Corporate entry Immunoparasitology Unit (1981 - 1996)
The Walter and Eliza Hall Institute of Medical Research
- Medical Research
The Immunoparasitology Unit was formed in 1981/82 from the Laboratory of Immunoparasitology (formally part of the Experimental Pathology Unit) and the Molecular Parasitology Laboratory. In 1985 the MacArthur Laboratory of Molecular Parasitology was added to the Unit with a major grant from the John D. And Catherine T. MacArthur Foundation, Chicago. The laboratories of the Immunoparasitology Unit were also collectively known as the Parasitology Program from 1983/84 to 1985/86 and as the Molecular Parasitology Unit in 1986/87. Over the next ten years the Unit underwent major changes (see below) and in 1996/97 was renamed the Infection and Immunity Division.
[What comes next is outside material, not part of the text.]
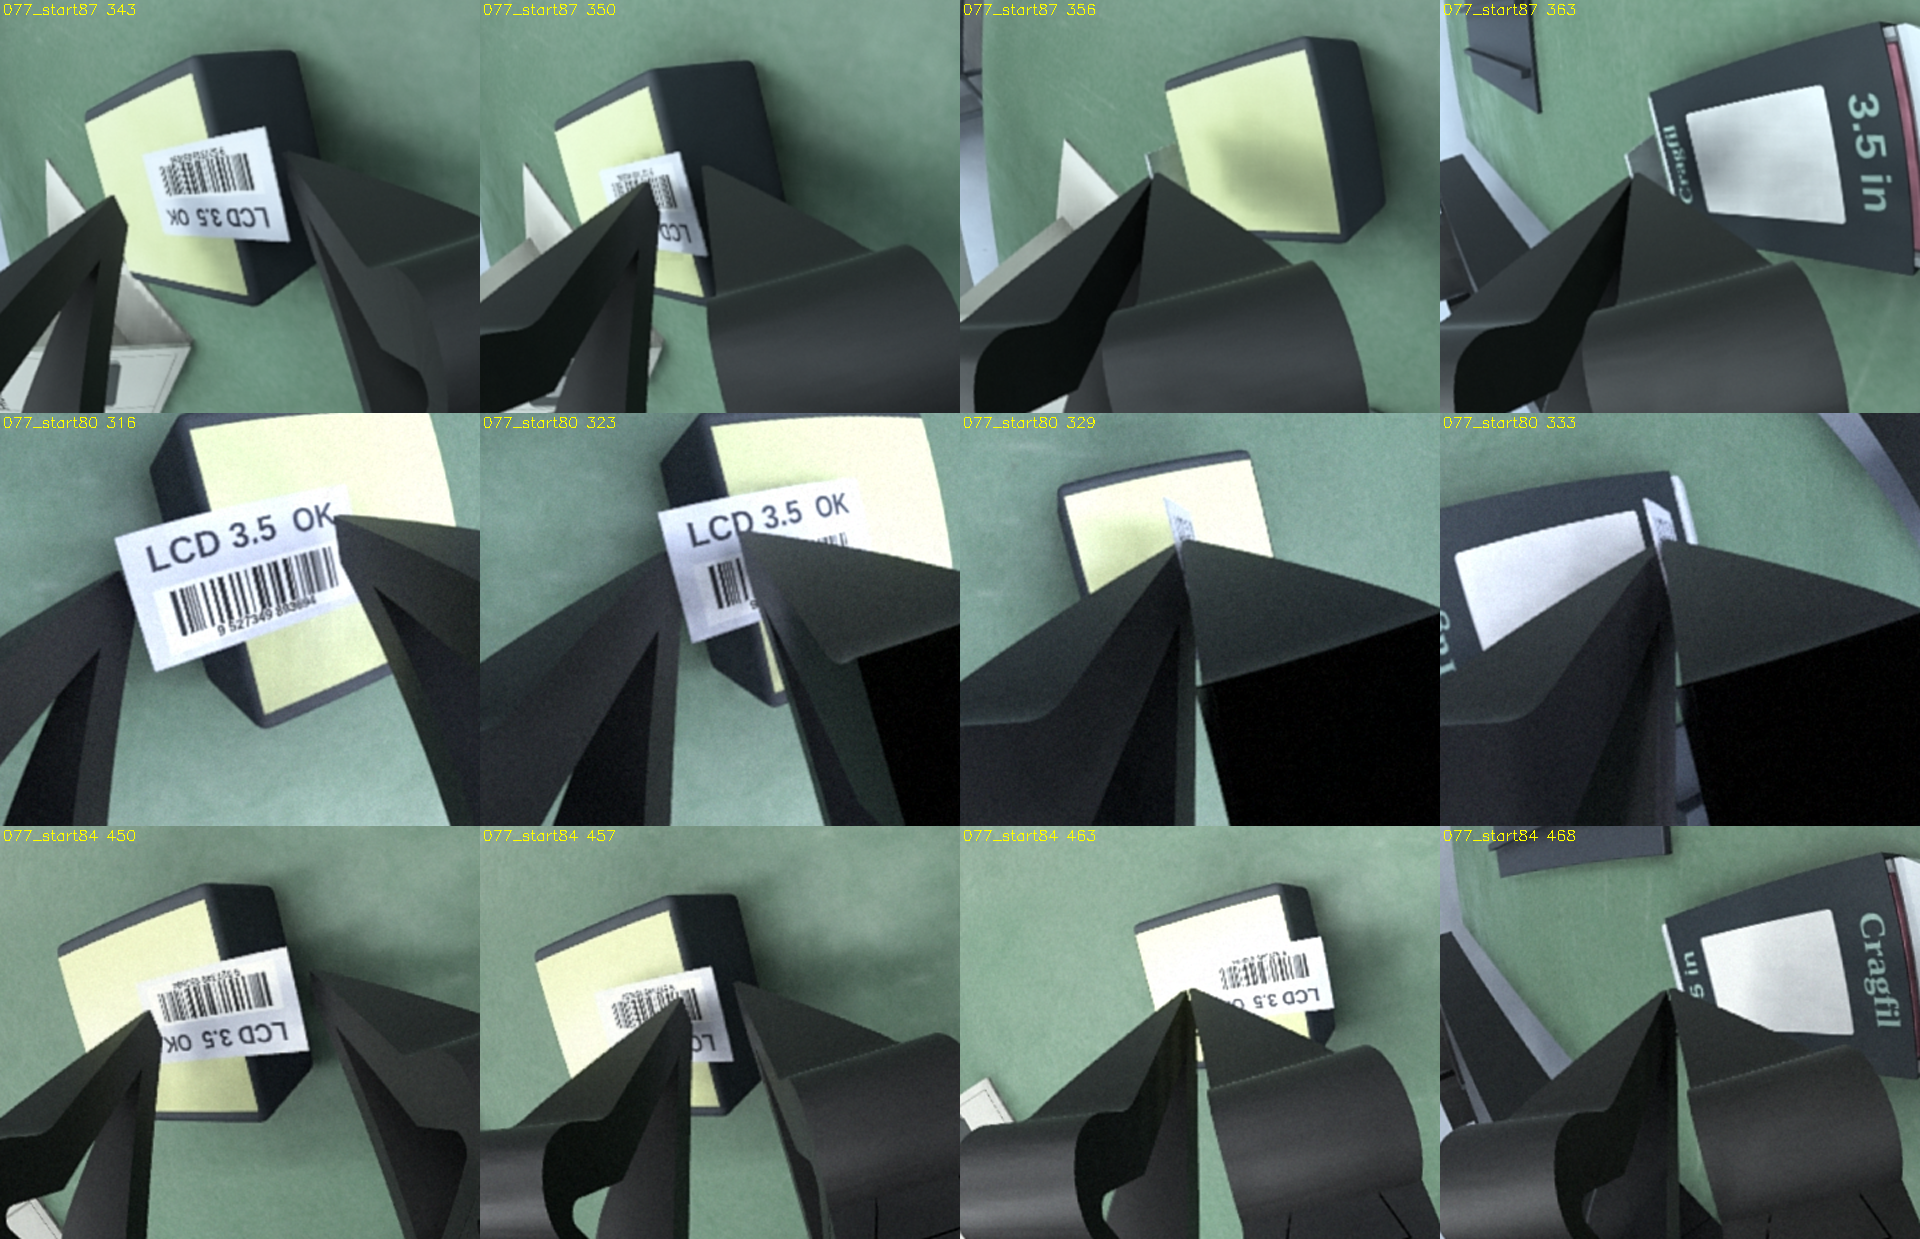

In 1986 the Immunoparasitology Unit was subdivided into the MacArthur Laboratory of Molecular Parasitology, the Malaria Laboratory and the Leishmania Laboratory, which in 1991/92 was renamed the Immunoparasitology Laboratory. The Unit underwent further reorganisation in 1994/95 and was split into six laboratories: the Malaria Cell Biology, Malaria, Immunoparasitology, Molecular Parasitology, Mammalian Genetics and Malaria Immunology.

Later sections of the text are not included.